One great fundraising event to do through a school is a race night. As Fundeo explains, “Hold a race night event. A Fundeo race night is very easy to organise and great fun it makes a great social event too. It can be run as a family event, or as an ‘adults’ only night – you just choose a film category (‘U’, ’12’ or ’15’ age group), personalise it as much as you wish and order online in our shop. It couldn’t be easier. Ideal for club, school, PTA, corporate, church or charity fundraising. It is easy to find a venue too whether its a village hall, a local club or pub. Your local pub will be delighted to host the event too because a pub race night promises thriving bar sales at the event.”
Here is a video that can help teachers and school administrators to make charity work more popular in the schools.
There are many ways we educate our children, and most of those ways to not involve sitting behind classroom furniture. Rather, they are actions we take to show what is important to us. Here is a list of some things parents can do to teach their children the value of giving.
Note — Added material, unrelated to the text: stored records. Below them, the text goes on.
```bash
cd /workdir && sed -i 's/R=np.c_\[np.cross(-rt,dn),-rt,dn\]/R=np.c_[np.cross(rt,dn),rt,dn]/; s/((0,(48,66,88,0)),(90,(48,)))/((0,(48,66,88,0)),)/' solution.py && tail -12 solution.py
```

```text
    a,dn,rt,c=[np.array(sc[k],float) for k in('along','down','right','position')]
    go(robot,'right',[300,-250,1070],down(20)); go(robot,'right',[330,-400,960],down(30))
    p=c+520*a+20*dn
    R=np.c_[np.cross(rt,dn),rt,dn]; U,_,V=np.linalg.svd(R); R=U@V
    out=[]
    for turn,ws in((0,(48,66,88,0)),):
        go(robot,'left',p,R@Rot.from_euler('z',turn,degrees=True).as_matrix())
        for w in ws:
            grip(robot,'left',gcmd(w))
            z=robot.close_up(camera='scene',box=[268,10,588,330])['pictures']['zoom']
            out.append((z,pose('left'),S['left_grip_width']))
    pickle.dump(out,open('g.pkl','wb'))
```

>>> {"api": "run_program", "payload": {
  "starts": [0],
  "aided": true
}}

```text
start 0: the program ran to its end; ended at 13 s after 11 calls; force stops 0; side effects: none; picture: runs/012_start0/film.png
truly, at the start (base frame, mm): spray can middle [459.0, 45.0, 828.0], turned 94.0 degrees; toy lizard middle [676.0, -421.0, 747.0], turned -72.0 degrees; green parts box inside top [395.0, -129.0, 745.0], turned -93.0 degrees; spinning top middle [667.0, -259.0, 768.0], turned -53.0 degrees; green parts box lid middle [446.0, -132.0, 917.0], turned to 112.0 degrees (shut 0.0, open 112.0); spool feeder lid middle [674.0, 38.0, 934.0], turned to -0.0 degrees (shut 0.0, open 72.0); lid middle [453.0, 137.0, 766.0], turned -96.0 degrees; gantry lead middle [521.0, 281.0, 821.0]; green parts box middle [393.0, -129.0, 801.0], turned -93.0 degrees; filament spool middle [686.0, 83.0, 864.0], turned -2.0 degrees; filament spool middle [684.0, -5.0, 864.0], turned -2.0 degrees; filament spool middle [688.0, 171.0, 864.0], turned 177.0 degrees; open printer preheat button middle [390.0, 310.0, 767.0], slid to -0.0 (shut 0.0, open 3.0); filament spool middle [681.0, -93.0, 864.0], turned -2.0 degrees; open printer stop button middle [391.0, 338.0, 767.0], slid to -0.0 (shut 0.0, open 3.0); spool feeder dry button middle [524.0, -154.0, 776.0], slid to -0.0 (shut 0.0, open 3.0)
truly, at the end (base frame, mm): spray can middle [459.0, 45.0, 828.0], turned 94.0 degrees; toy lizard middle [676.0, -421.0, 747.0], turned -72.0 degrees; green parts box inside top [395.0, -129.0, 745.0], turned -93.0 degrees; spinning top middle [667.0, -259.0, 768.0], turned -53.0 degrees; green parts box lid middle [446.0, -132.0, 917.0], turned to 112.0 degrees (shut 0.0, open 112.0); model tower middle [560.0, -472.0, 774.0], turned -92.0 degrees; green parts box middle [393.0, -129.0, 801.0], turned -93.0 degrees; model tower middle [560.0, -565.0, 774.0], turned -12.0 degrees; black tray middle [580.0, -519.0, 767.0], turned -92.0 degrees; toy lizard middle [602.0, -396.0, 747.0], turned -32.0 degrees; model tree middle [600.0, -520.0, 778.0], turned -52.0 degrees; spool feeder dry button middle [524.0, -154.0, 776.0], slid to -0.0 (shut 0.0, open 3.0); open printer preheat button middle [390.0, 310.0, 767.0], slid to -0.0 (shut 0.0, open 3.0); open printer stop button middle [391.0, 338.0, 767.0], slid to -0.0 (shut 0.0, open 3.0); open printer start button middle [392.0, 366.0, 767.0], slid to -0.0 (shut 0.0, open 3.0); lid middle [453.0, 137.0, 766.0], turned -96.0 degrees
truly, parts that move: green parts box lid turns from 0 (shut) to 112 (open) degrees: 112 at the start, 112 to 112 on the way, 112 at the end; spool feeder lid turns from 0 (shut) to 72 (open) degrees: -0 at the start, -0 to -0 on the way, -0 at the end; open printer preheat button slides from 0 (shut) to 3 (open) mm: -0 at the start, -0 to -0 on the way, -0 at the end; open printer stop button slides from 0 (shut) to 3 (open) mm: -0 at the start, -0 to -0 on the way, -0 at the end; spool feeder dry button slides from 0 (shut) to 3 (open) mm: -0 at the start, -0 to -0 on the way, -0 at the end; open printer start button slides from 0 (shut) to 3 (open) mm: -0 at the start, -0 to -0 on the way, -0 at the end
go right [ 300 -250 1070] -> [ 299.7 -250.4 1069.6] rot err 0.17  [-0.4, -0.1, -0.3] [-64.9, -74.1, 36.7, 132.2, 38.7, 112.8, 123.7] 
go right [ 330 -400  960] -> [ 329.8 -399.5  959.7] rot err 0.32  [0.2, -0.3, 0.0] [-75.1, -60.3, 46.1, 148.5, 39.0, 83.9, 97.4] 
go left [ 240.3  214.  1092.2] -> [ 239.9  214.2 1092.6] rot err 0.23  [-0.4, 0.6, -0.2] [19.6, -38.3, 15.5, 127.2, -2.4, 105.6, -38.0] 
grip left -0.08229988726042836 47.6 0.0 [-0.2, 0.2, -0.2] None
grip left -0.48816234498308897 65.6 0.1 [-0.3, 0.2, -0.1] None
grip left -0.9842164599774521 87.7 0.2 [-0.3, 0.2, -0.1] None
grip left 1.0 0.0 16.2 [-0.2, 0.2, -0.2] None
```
• Donate Clothing: Periodically go through your closets and drawers in search of clothes which are still in good condition, but for whatever reason, are not worn any more. Help your children do the same thing with their own clothing. With your children in tow bring the clothing to the Salvation Army or Goodwill, and have the volunteer there explain what their organization will now do with the clothes. This is one lesson that you can be sure your children will not forget.
• Be a Helpful Neighbor: “Charity begins at home” is a wise saying. After your needs and the needs of your family are met, the next place to help someone is right in your own neighborhood. Perhaps you have an elderly neighbor that needs some groceries that you can pick up for her. Maybe there is a new mom on your street that can use a hot cooked meal or someone to babysit older children so she can get some rest. Being a helpful neighbor breeds a feeling of friendship and closeness that makes life deep and meaningful.
• Set a wonderful example of giving by donating blood. This life-saving activity shows you care at the most basic level, and will impress your children with the importance of this simple, generous act.
Get your kids involved in reaching out and helping beyond their classroom tables. Let them come up with their own ideas of how to make their world a better place to live.